Branching net-like structures are a trait common to most multicellular organisms. However, our knowledge is still poor when it comes to the genetic operations at work in pattern formation of complex network structures such as the vasculature of plants and animals. In order to initiate a causal analysis of venation pattern formation in dicotyledonous plant leaves, we have first studied its developmental profile in vegetative leaves of a wild-type strain of the model organism Arabidopsis thaliana. As landmarks of the complexity of the venation pattern, we have defined three main developmental parameters, which have been quantitatively followed in time: the ratios of (a) the length and (b) the number of branchpoints of the vein network with the surface of the lamina, which decrease in parallel as the leaf grows, only small differences existing between successive leaves, and (c) the number of hydathodes per leaf, which increases both during leaf expansion and from juvenile to adult rosette leaves. We next searched for natural variations in the first vegetative leaves of 266 ecotypes, finding only 2 which showed a venation pattern unequivocally different from that of the rest, Ba-1 and Ei-5, the latter displaying an extremely simple pattern that we have called Hemivenata. This phenotype, which is inherited as a monogenic recessive trait, is visible both in leaves and in cotyledons and seems to arise from a perturbation in an early acting patterning mechanism. Finally, we have screened for mutants with abnormal venation pattern but normally shaped leaves, concluding that such a phenotype is rare, since only one recessive mutation was obtained, extrahydathodes, characterized by the presence of an increased number of hydathodes per leaf.

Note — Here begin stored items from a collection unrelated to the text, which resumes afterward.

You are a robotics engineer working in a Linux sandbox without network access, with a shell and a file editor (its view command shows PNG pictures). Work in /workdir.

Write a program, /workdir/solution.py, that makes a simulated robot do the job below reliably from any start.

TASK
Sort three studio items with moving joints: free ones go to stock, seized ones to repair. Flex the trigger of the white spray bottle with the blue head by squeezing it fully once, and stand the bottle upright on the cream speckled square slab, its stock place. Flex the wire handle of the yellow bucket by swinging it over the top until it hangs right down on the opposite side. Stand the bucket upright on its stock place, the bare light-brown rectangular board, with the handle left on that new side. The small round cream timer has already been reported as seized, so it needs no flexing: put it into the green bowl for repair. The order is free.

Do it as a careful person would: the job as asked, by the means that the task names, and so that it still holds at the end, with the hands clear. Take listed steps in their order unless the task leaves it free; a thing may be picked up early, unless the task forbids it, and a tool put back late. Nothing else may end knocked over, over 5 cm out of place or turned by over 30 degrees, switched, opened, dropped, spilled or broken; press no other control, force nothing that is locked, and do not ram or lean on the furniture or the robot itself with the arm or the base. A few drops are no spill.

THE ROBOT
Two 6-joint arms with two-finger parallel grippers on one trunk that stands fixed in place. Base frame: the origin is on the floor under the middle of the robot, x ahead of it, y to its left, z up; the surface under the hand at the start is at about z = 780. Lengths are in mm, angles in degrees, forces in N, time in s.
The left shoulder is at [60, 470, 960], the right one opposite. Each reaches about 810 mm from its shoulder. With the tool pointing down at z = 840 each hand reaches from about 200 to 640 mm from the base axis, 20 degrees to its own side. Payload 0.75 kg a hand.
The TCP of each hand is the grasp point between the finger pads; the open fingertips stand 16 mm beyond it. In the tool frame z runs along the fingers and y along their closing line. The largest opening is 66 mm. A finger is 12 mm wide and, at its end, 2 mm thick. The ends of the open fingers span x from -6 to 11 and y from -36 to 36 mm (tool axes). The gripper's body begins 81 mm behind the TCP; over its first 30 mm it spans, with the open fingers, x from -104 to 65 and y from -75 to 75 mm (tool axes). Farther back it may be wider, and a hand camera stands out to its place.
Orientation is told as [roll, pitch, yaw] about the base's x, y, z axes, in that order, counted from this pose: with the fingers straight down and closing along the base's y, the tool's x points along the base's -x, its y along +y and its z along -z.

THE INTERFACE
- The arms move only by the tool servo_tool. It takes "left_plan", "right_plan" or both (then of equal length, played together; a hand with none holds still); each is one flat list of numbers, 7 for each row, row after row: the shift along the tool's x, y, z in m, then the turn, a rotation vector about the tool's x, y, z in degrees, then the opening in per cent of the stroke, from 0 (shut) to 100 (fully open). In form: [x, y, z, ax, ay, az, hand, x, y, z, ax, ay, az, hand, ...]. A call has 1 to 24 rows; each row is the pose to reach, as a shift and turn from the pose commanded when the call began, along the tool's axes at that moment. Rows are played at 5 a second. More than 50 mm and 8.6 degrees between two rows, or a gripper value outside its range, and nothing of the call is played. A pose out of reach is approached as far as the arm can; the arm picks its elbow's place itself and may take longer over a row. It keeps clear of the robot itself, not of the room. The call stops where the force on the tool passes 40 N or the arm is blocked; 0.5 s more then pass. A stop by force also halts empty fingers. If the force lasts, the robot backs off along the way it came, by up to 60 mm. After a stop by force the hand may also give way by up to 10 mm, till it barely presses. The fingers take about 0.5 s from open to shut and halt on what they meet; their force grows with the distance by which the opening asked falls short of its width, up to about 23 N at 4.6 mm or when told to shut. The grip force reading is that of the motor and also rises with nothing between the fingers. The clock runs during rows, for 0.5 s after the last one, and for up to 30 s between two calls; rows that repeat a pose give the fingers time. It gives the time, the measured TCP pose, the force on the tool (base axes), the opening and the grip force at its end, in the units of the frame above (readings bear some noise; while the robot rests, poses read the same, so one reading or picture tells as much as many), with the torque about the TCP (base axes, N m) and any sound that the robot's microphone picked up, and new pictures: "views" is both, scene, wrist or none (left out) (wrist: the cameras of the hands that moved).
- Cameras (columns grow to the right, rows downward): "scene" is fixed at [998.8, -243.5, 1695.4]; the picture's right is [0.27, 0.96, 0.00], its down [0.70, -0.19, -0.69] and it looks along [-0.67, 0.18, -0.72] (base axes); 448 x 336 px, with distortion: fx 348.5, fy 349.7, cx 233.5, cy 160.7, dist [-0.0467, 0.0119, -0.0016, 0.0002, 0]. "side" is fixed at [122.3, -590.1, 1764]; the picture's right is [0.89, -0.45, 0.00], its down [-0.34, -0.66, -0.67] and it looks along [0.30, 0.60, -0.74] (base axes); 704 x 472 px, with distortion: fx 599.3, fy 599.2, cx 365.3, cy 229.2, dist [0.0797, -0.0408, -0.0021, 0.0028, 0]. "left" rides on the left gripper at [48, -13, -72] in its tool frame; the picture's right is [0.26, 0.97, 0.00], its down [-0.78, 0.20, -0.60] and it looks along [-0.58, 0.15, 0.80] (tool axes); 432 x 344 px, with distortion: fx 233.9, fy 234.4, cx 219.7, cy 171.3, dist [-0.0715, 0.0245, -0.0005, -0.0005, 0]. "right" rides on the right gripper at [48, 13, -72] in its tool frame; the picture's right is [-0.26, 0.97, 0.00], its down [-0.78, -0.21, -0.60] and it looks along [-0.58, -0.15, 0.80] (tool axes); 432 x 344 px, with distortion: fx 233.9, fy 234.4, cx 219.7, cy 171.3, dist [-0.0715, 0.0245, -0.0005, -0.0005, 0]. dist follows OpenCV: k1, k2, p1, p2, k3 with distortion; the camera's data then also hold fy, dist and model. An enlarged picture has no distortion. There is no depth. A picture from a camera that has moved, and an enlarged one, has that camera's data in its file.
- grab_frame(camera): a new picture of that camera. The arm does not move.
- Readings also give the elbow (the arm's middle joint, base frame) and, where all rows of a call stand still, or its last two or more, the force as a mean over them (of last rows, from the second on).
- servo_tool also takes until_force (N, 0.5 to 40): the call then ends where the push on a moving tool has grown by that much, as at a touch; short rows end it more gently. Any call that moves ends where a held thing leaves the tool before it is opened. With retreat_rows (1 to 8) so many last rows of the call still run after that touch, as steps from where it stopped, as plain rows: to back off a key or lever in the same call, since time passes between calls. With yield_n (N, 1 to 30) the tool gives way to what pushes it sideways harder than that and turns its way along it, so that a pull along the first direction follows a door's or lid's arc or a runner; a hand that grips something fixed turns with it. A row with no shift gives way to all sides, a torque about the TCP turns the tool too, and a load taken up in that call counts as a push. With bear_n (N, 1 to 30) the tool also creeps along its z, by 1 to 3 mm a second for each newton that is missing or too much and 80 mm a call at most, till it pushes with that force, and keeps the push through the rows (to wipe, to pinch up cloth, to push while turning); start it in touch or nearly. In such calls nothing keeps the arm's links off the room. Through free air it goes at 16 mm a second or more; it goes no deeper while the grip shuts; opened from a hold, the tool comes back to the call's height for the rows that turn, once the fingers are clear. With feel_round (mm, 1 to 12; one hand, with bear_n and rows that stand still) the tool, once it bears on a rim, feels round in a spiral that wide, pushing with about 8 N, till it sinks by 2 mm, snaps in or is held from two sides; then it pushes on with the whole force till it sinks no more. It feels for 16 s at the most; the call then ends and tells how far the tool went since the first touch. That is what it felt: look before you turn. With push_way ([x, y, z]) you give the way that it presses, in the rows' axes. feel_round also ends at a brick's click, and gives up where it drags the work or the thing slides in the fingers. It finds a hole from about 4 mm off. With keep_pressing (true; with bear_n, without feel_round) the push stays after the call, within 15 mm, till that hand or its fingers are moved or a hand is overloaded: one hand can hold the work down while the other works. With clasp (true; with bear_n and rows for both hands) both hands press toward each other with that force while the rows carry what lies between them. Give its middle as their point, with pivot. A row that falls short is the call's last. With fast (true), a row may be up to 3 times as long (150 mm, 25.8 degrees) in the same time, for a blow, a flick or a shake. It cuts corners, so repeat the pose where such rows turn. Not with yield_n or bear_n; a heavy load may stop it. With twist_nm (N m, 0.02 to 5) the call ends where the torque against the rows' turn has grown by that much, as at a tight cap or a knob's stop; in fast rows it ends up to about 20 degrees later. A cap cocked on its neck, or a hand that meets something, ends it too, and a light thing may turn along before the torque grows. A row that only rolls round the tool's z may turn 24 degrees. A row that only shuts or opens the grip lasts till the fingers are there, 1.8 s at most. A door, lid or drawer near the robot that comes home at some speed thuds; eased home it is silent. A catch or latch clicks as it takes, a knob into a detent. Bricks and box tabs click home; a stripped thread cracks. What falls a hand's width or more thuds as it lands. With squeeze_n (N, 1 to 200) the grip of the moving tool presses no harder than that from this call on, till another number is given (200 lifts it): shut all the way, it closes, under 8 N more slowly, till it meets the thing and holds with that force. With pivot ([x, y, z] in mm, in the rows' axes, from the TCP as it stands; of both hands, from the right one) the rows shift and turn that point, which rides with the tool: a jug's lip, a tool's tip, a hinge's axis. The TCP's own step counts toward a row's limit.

Cellular differentiation in the leaf

The past year has seen significant advances in our understanding of the mechanisms that regulate cellular differentiation in the leaf. It has been suggested that a common developmental pathway involving MYB-like transcription factors is responsible for distinguishing between cellular identities in the epidermis and that nuclear-cytoplasmic partitioning of the GLABRA2 homeodomain protein plays a role in determining trichome cell fate. With respect to the differentiation of subepidermal cell types, molecular links have been made between auxin physiology and vascular development, and between plastid function and photosynthetic cell type development.

The formation of leaves

The past year has seen major advances in our understanding of the mechanisms through which leaf pattern is elaborated. It has been suggested that developmental subcompartments are delimited within the leaf and that homeobox genes are involved in specifying these domains in compound leaves. Importantly, peptide signaling has emerged as a novel component of leaf developmental pathways.